Cumhuriyet yönetiminin toplum yapısını yönlendirici uygulamalarının en belirgin örneklerinden biri olan Köy Enstitülerinin kuruluşunun 77. yılı Nilüfer’de kutlandı.

Cumhuriyetin ilk yıllarında Anadolu’da, hem okuma yazma oranını yükseltmek hem de köy ilkokullarına öğretmen yetiştirmek amacıyla 17 Nisan 1940 yılında açılan Köy Enstitüleri’nin kuruluşunun 77. yıl dönümü Nilüfer’de kutlandı. Nilüfer Belediyesi, Nilüfer Kent Konseyi ve Yeni Kuşak Köy Enstitülüleri Derneği Bursa Şubesi iş birliğiyle Konak Kültürevi’nde düzenlenen etkinliğe geniş katılım oldu. Nilüfer Belediye Başkanı Mustafa Bozbey, “Her yıl Köy Enstitülerini anmaya, o yılki şartları biraz tartışmaya, biraz ‘Onları neden kaybettik?’ diye sorgulamaya çalışıyoruz. ‘Türkiye’nin aydınlık meşalesini söndürenler kimlerdi?’ Bunları hâlâ daha bilmiyoruz. Belki bunu tartışmamız gerekiyor. ‘O dönemde gerçekten bu meşale kimler tarafından söndürüldü?’ Onu net olarak bilmiyoruz. İhtimaller var, onun için bunu bu zamanda ortaya çıkarmak lazım. Biz de dahil geleceğimizin de bunu bilmesi gerekiyor” dedi.

Köy Enstitüleri’nin kapatılmasıyla birlikte önemli bir fırsatın kaçtığına dikkat çeken Başkan Bozbey, “Aydınlanma meşalesini yakalamışız, elimize tutuşturanlar bir müddet sonra birilerinin baskısıyla bizim elimizden aldılar.

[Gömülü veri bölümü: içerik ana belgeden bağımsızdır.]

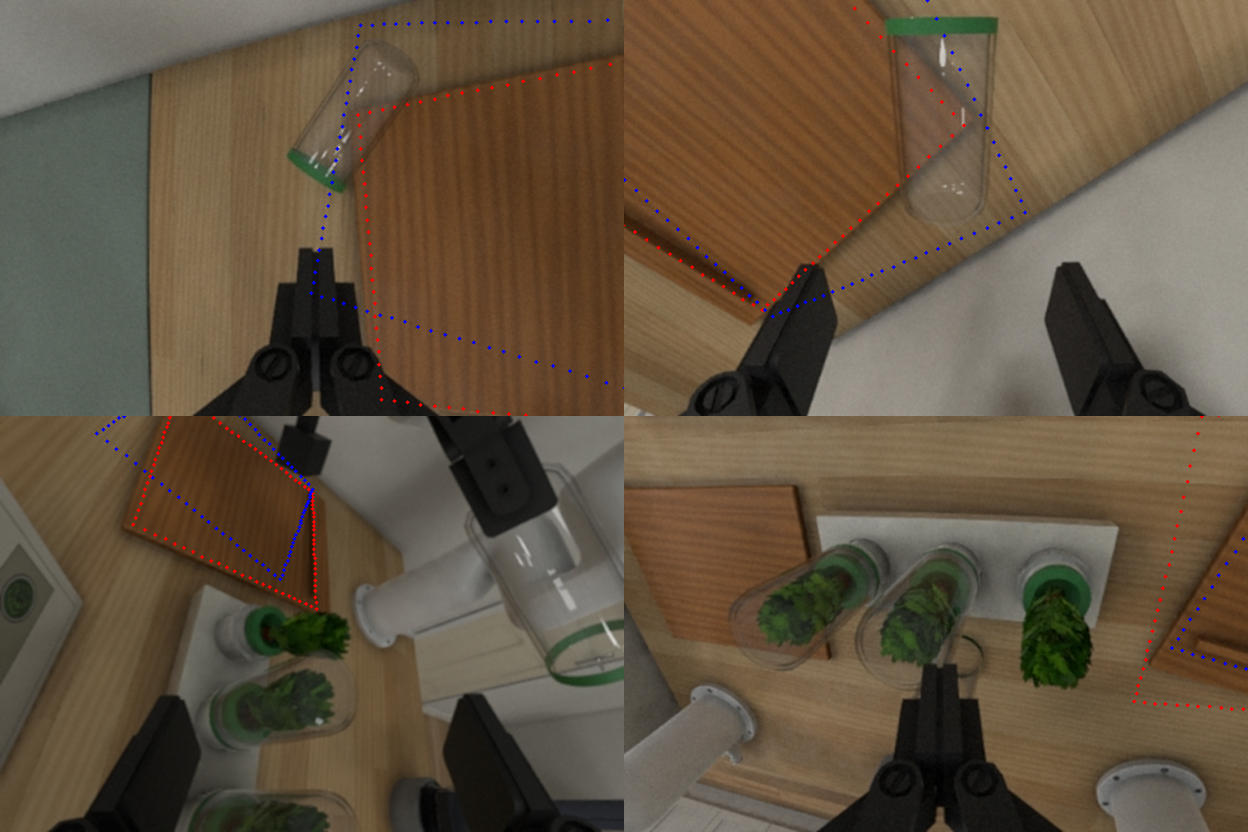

Bu bizim topraklarımızda yaşayan bunca insana yapılmış büyük bir hakarettir. Onun için bu günleri yaşıyoruz, onun için yıllarca kardeş kardeşi vurdu, yıllarca etnik kimlik, dinsel kimlik tartışıldı ve birbirimizi yok etmeye çalıştık. Eğer Köy Enstitüleri devam etmiş olsaydı belki bugün biz uzayla ilgili, bilimle ilgili tartışmaları yapar duruma gelirdik ve ekonomimizin de çok ileri seviyede olacağını düşünüyorum. Böyle güçlü bir ülke olacaktık biz ama bizi bu duruma sokanları ben Türkiye Cumhuriyeti vatandaşı olarak geleceğimiz adına asla affetmiyorum” diye kaydetti.

Nilüfer’de sanatla, sporla ve eğitimle ilgili etkinliklerde Köy Enstitüleri’nin küçük bir modelini uygulamaya çalıştıklarını söyleyen Bozbey, bu ülkenin büyük ölçekte bunu yapmasına ihtiyacı olduğunun altını çizdi. Mustafa Bozbey, “Köy Enstitüleri bilgiyi, pratiği, dayanışmayı, insan sevgisini öğretiyordu. Bizim şimdi aradığımız değerler bunlar. İnsanlar dürüst olsun, doğru söylesinler, tartışma ortamı yaratsınlar ve uzlaşsınlar, topluma doğru bilgiler aktarsınlar istiyoruz. İşte o Köy Enstitüleri bunları öğretiyordu. Karamsar olmaya gerek yok, biz ileriye bakacağız, güneş hiçbir zaman için balçıkla sıvanmamıştır, her sabah yeniden doğuyor ve her sabah hem sıcaklık veriyor hem de aydınlatıyor. Onun için güneşi takip etmeye devam edeceğiz. Her sabah uyandığımızda yeniden düşüneceğiz, eksiklerimizi görerek yola devam edeceğiz ama dürüstçe, insanca, insan haklarına saygıyı en üst düzeyde tutarak bunu yapmak zorundayız. Aksi takdirde gerçekten dünyanın en güzel ülkesine sahip olan biz Türkiye Cumhuriyeti vatandaşı olarak üzüntü çekebiliriz” şeklinde konuştu.

Etkinlikte , “Bozkırda Açan Çiçekler” isimli belgeselin de gösterimi yapıldı. Yönetmenliğini Sedat Akar’ın yaptığı ve Köy Enstitüleri mezunlarının Köy Enstitüleri’ni anlattığı belgeseli izleyenler göz yaşlarına hakim olamadı.